The Supreme Leader would in a vast majority of cases follow the decisions made by the majority of the SNSC, despite his authority, based on Article 176 of the Iranian Constitution, to veto its decisions. This time, however, he vetoed the SNSC majority decision, and the attack was called off.

It is important to note that Iran’s leader did not support the IRGC position. His anti-Israel position is well known, but he did not issue a statement that Iran would take its own revenge, regardless of Hezbollah.

The second explanation may be tied to a classic good-cop, bad-cop approach: Negotiators may reason before their P5+1 (US, Britain, France, Russia, China + Germany) counterparts, specifically the Americans, that they should work with them or, if negotiations are withdrawn, the West would have to deal with a group of people who embrace war with the West and Israel.

This can also be viewed as a reaction to Benjamin Netanyahu’s clear interference in US foreign policy — a policy now backed by a Republican-dominated Congress that is defying the Obama administration’s strategy to bring Iran’s nuclear crisis to an end.

However, the fact that hardliners refuse any nuclear compromise with the US makes this hypothesis less plausible and the third argument more so. They firmly believe that unless the Iranians make a huge concession, it is very unlikely that there will be an agreement.

The third explanation, which is contrary to the second, is that the IRGC hopes to deepen existing antagonism between both Iran and Israel, and Iran and the US. The goal of the latter is to weaken Obama’s conciliatory, problem-solving position towards Tehran in the face of American hawks on Iran who are pro-Israel. Simply put, the IRGC’s effort is part of the factional infighting between the radicals and moderates over the nuclear issue, and is a clear manifestation of domestic politics influencing foreign policy.

Iranian President Hassan Rouhani and his team’s worldview is that Iran cannot live in isolation and constant confrontation. They believe in a world where interdependence necessitates interaction and oppose the realist view that military power is the country’s principle national interest. In December 2014, Foreign Minister Mohammad Javad Zarif commented that Iran has become more secure by pursuing negotiations. The IRGC chief commander, Jafari, criticised Zarif’s position, highlighting “the Islamic Republic’s defence and security capabilities” as the reason for “the failure of the hegemonic powers” in the region and as a support behind the diplomatic apparatus, not the other way round.

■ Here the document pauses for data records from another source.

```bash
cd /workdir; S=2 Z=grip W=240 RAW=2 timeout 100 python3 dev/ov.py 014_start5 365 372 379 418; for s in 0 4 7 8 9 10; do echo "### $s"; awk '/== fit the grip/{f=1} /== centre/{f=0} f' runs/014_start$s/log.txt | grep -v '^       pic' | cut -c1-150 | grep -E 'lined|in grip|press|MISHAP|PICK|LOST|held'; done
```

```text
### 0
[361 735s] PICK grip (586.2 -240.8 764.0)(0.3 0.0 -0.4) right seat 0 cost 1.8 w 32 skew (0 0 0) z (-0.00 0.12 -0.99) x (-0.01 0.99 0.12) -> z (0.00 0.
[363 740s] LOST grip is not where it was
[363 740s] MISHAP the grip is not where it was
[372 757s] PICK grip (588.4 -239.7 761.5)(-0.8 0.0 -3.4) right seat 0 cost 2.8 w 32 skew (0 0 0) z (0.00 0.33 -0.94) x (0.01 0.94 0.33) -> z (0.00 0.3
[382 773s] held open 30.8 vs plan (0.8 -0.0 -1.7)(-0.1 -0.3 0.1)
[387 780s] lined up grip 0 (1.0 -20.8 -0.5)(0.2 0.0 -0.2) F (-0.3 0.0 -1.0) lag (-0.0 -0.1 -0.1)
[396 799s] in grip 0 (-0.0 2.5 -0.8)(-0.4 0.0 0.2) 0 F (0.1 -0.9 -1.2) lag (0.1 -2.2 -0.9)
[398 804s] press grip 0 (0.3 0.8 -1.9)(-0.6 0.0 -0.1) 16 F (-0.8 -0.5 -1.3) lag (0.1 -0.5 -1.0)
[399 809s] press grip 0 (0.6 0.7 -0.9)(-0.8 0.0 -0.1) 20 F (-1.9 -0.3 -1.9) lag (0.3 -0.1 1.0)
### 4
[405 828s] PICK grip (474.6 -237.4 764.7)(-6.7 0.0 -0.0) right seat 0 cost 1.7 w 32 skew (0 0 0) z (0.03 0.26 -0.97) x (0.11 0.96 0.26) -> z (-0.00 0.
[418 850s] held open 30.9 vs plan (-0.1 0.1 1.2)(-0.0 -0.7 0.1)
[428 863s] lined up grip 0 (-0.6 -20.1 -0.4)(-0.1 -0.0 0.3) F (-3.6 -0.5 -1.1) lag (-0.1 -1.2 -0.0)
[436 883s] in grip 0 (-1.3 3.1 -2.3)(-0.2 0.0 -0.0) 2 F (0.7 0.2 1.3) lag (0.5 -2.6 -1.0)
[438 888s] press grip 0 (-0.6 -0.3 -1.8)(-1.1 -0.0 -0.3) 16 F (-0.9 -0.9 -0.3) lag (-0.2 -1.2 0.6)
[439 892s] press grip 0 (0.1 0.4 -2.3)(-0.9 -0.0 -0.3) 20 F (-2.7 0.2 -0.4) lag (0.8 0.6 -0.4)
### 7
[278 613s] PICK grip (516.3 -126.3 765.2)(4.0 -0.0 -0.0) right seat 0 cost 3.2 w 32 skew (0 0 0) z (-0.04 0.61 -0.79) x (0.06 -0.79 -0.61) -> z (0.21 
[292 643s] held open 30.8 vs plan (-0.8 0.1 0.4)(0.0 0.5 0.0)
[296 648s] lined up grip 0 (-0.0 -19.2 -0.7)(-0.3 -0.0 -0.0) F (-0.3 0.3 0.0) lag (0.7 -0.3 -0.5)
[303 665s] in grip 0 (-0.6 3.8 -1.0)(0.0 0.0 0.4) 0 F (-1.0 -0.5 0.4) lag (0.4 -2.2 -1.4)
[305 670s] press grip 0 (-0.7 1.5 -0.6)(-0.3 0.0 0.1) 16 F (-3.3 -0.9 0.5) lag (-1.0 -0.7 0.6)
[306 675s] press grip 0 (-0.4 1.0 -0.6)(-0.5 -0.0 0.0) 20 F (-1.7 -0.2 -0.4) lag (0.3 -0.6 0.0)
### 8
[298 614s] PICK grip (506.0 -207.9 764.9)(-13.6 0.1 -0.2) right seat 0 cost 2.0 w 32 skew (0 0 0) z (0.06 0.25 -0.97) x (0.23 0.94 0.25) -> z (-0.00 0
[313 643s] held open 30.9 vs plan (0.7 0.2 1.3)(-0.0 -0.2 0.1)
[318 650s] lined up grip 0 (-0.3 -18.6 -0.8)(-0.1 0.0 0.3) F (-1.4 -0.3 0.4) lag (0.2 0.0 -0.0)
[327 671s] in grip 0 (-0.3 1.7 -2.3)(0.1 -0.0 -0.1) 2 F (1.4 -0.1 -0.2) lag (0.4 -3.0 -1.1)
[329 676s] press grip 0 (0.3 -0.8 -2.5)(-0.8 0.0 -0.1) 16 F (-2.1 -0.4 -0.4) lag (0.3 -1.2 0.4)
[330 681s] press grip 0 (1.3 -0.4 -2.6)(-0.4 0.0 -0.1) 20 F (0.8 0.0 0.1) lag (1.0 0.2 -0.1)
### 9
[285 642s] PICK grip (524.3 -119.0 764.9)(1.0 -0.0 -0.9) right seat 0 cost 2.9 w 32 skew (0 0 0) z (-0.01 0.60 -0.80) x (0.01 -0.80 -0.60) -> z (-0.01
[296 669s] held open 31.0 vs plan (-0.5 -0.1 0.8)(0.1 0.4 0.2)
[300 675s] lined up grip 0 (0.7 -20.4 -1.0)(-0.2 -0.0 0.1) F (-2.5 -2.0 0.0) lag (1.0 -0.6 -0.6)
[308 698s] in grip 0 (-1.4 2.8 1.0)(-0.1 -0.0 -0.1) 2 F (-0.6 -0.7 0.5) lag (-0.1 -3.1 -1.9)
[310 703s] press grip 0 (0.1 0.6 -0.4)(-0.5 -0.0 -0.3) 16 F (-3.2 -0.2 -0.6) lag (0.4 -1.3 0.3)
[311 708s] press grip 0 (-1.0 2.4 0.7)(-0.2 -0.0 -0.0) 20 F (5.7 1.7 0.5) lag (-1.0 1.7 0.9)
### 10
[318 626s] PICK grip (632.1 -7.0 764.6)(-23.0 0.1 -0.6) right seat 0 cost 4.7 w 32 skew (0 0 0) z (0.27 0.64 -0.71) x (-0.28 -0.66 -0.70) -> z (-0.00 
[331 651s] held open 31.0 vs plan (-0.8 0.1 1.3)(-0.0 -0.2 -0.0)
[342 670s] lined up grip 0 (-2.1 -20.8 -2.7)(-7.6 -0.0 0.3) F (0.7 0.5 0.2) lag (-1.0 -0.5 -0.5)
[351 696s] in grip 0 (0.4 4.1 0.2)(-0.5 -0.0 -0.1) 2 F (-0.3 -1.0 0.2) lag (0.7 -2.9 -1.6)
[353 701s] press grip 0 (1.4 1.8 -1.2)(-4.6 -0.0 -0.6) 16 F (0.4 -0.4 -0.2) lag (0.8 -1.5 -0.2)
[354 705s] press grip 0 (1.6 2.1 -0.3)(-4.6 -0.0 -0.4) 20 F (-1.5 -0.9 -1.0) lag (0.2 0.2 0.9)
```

On another occasion, Jafari remarked: “We should not seek dignity in [satisfying our] enemy.” He added, “Rejecting bullying and [adhering to] our religious beliefs are elements of power — not the economy and oil.”

In another effort by the hardliners to obstruct a compromise with the US, in last week’s Friday prayer in Tehran, Ahmad Jannati, the influential cleric who chairs Iran’s Guardian Council, said: “The solution to our economic problems is a ‘resistance economy’, not relationship with America. I don’t know why they think that America should provide their food and water.”

Zarif’s stroll with US Secretary of State John Kerry in Geneva stoked swift opposition amongst conservatives. Ayatollah Ahmad Alamolhoda, the Friday prayer leader in Mashhad, pointed to the walk and said: “The leader allowed negotiations [with America], not friendship.”

In a glaring move underscoring Ayatollah Khamenei’s pessimism towards the talks and his opposition to Zarif’s walk, the website of Iran’s leader posted a Zarif-Kerry picture walking in downtown Geneva titled ‘Imaginary Points’. It was referencing Khamenei’s statement that “I am not against [nuclear] negotiations. They can negotiate as long as they want, but I believe that we should rely on real points of hope, not hollow and imaginary ones.”